The Reds horrible pitching makes the GAB look like Coors Field.
It's a decent park to pitch in ya have good pitchers.
The Reds horrible pitching makes the GAB look like Coors Field.
It's a decent park to pitch in ya have good pitchers.
The sample size is too small for GABP still, but overall i think it's a good park to hit HRs in, espectially if you are left handed, but it's hard to hit grounders through the infield and maybe the ball doesn't carry in the gaps.
This article from BP talks about how park factors can change:
One of the principal tenets of performance analysis is the idea that a player's statistics are affected by his home ballpark. That's why most serious performance metrics account for the environment in which a player plays using a park factor. This park factor is generally arrived at by comparing the number of runs scored in all games in team's home park and comparing that to the number of runs scored in that team's road games.
I have found that there is good reason to doubt the value of these park factors in a single season. I believe the relative ease or difficulty in hitting in a specific park has a large random aspect, and hence much less weight should be put on park factor for any single season.
This is important for people who calculate, for example, that the performance of Hitter A in any given year was more valuable than that of Hitter B, based on his Equivalent Average or Value Over Replacement Player (VORP). That is, if A played in a home ballpark with a calculated park factor of 105 and B played in a ballpark with a 95 park factor and their performances were comparable, many sabermetric stats will conclude that player B was more productive. But if there is a degree of randomness--call it an error rate--in ballpark factors of five percent or more, there is a chance that in fact each player played in a neutral park.

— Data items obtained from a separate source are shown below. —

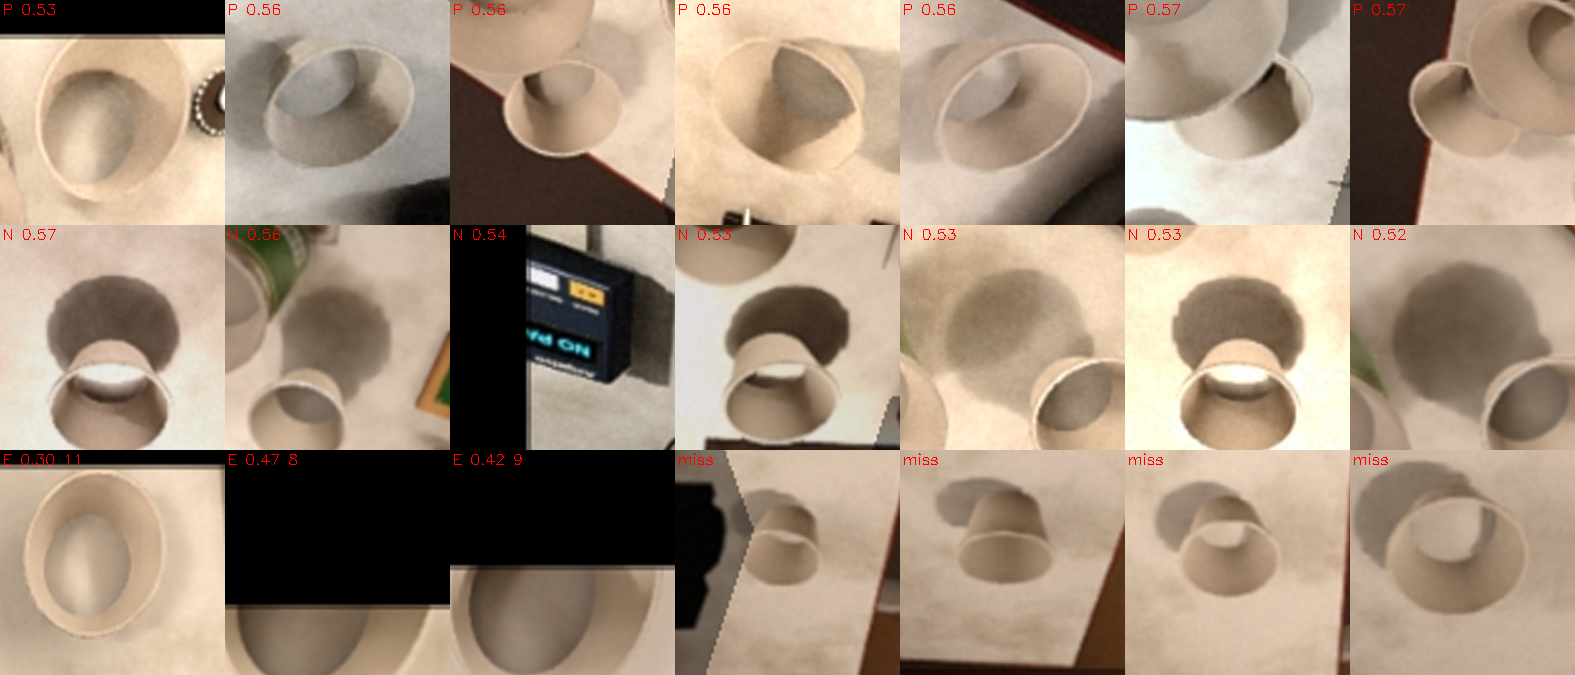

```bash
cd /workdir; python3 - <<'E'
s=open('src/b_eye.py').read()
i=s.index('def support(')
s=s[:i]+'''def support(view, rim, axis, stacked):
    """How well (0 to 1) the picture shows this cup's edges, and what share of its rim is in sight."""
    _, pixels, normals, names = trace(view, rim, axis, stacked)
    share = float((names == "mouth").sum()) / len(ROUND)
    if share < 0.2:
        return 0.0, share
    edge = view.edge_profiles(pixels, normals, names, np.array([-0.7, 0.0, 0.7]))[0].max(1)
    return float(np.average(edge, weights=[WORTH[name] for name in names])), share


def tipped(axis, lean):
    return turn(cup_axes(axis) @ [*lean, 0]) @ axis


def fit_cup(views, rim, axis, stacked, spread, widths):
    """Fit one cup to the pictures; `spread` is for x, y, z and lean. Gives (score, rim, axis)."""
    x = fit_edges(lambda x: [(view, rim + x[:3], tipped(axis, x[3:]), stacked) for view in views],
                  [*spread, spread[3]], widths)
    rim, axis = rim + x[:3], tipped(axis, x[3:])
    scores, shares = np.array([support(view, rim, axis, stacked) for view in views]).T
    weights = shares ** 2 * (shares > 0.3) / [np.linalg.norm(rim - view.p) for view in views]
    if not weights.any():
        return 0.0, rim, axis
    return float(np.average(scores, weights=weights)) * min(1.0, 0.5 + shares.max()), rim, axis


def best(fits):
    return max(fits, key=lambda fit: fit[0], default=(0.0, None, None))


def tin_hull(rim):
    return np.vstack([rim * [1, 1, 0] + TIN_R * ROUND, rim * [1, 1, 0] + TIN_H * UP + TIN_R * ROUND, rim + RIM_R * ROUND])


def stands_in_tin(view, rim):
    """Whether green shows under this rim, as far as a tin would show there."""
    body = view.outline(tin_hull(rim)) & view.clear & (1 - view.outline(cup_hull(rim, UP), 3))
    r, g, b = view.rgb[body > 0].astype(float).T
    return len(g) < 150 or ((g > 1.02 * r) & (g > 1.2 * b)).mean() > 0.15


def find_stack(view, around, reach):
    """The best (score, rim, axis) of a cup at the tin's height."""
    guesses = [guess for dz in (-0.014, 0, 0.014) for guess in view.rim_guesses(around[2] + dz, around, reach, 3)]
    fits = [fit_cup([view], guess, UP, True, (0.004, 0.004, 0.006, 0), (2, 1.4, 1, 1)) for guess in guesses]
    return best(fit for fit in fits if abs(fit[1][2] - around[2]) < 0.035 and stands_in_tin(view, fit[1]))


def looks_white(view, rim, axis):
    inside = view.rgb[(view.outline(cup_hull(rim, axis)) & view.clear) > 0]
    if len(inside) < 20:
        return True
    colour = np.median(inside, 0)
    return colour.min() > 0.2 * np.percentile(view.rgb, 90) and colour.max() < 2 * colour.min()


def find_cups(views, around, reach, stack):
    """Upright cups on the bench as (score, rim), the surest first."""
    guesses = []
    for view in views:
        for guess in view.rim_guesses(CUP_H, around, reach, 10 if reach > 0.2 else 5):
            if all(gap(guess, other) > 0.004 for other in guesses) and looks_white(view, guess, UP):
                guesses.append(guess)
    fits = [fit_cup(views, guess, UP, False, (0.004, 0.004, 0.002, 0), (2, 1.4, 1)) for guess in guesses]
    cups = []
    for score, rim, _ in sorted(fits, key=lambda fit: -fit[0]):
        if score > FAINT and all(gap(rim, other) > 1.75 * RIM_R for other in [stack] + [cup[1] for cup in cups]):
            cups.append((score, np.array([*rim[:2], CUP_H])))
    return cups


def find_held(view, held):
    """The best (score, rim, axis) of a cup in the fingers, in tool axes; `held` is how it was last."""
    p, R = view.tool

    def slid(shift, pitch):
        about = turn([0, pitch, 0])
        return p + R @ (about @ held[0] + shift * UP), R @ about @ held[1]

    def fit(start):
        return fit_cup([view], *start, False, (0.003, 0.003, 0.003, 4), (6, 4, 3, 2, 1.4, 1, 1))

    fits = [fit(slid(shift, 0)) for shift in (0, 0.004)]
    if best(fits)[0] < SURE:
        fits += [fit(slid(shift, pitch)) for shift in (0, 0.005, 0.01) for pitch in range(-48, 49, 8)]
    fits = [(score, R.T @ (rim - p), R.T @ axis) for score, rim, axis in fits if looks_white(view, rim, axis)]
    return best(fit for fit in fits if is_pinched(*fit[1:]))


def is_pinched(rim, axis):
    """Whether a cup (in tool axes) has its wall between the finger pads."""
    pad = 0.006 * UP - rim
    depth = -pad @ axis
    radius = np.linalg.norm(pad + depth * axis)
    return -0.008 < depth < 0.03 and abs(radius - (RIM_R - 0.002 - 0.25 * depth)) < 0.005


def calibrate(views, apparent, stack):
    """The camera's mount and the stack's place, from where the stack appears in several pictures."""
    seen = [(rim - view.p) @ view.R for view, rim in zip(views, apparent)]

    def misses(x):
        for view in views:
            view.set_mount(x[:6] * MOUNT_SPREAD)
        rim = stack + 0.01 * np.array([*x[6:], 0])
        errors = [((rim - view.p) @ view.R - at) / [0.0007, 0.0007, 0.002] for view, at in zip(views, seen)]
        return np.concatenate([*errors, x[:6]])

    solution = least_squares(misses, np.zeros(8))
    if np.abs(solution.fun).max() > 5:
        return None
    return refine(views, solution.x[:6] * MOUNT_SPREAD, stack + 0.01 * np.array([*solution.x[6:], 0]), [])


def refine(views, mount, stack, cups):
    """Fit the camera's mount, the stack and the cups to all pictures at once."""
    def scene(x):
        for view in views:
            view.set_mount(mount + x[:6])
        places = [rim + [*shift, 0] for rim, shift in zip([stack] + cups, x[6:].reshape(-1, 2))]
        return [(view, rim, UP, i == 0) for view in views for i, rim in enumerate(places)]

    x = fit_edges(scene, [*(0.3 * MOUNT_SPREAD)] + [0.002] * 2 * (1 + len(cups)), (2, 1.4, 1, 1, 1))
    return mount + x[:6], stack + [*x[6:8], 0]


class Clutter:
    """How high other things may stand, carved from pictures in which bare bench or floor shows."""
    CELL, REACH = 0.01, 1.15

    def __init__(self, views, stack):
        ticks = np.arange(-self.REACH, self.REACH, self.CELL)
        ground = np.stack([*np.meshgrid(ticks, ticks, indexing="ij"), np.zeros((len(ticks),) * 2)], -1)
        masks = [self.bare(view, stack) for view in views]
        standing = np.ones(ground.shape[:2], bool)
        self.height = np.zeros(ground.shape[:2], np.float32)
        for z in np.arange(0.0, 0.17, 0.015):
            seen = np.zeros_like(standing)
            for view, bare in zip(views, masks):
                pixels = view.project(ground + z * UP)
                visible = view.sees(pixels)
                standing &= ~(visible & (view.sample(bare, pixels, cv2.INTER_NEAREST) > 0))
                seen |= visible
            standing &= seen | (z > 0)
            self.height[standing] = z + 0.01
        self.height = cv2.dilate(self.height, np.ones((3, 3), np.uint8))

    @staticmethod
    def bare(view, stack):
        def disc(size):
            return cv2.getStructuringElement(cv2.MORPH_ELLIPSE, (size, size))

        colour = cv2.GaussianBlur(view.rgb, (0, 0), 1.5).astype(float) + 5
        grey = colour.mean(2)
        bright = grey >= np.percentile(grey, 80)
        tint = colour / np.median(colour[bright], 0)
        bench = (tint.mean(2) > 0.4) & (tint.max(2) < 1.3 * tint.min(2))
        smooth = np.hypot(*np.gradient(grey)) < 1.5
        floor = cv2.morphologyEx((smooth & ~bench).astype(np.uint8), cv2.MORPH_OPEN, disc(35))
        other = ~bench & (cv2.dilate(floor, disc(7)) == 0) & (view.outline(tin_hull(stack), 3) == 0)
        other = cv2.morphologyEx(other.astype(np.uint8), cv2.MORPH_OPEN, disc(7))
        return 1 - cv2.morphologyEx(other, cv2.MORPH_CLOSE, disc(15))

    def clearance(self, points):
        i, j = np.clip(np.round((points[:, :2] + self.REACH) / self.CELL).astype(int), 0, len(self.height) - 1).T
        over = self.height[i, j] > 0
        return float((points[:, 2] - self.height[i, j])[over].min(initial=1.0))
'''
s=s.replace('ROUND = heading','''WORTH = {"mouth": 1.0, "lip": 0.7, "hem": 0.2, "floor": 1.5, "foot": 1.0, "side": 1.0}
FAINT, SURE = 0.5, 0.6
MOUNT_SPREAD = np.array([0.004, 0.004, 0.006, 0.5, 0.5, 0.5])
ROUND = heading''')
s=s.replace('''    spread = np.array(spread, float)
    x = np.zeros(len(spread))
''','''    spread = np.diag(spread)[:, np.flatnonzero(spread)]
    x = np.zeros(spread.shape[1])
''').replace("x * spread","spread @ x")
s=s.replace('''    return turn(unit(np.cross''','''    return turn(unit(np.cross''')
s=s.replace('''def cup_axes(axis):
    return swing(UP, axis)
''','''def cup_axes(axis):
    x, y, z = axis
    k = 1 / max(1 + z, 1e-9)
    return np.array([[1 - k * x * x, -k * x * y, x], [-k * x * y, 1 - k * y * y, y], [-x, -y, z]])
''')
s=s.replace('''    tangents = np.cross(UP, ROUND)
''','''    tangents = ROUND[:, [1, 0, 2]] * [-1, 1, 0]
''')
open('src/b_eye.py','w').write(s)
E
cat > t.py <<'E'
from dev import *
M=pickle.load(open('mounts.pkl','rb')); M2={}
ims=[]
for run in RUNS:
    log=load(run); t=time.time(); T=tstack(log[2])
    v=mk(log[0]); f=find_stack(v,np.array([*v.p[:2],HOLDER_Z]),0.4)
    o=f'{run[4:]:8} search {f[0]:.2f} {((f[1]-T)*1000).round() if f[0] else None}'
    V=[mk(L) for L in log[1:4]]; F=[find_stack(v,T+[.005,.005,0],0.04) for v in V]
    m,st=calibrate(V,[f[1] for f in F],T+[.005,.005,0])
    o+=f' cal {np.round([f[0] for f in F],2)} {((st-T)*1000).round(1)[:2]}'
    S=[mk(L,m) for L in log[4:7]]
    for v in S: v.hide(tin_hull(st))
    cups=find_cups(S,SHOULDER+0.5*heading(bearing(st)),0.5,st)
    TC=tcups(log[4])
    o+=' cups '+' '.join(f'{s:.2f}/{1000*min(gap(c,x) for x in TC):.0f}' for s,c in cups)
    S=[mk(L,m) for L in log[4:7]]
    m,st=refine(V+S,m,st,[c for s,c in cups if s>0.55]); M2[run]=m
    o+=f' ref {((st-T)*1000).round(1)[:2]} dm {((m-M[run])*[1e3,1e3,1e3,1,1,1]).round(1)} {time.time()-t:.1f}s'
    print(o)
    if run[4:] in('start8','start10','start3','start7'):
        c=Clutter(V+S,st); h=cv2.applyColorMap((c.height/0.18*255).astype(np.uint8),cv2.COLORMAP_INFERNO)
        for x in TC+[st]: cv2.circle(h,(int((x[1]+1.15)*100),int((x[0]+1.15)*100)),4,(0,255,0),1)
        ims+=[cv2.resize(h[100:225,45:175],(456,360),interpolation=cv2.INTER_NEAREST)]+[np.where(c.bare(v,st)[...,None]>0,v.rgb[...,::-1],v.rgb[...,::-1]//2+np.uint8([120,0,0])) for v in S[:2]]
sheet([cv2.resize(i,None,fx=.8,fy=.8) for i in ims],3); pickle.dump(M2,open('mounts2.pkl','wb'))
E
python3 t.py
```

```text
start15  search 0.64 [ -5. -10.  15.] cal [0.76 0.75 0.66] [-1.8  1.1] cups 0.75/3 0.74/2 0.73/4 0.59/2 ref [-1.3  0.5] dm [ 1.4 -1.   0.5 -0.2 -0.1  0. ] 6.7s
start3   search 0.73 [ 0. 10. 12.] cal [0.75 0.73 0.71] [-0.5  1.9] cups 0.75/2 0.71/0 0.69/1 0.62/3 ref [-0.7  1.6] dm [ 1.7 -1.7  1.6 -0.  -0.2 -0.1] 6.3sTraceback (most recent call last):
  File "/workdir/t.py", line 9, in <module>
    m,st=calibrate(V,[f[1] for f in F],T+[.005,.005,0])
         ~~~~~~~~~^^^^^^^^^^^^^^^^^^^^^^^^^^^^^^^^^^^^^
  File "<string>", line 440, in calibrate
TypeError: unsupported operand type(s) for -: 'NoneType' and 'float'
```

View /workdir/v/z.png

How can it be that park factors could be off by so much? The answer is limited sample size. A park factor for any given year is based on only 81 home games. In many seasons, some teams will play even fewer (due to non-rescheduled rain-outs and so on). Eighty or so games are not enough to eliminate a large error rate. A park with a park factor of 95 one year and 100 the next very likely cannot be said to be relatively easier to hit in the second year. Instead, it is fair to conclude that by random chance, there was a five percent differential in the two seasons (assuming that major changes did not occur with other home parks in the league).
Over 10 or 15 years, the error rate becomes much smaller as the sample size increases. Unfortunately, it is problematic to average out a park factor over more than a few years because the conditions of one or more of the ballparks in a league change. New stadiums are built, existing stadiums change their dimensions, and abnormal weather patterns have an impact. Nonetheless, a 10-year sample is likely to be more accurate than a one-year accounting.
Let's look at some examples. Excepting 2000, which looks like "an aberration," Oriole Park at Camden Yards appears to be a very average facility to hit in, with only a very slight edge to the pitchers. From 1996-1999, its ballpark factor averaged 98.25, almost exactly average:
1996: 99
1997: 97
1998: 98
1999: 99
2000: 95
But from 1992 through 1995, the first four years of its life, Camden Yards was actually a decent hitters' park, averaging a PF of 104:
1992: 103
1993: 103
1994: 105
1995: 105
What happened to change the personality of Oriole Park? The obvious answer is that after 1995, a number of new ballparks came on line and caused the relative ease of hitting in Camden Yards to go down. Now, The Ballpark in Arlington and Jacobs Field--both renowned as hitters' parks--came to life in 1994. Yet in 1994 and 1995, Camden Yards was much more friendly to hitters than were either.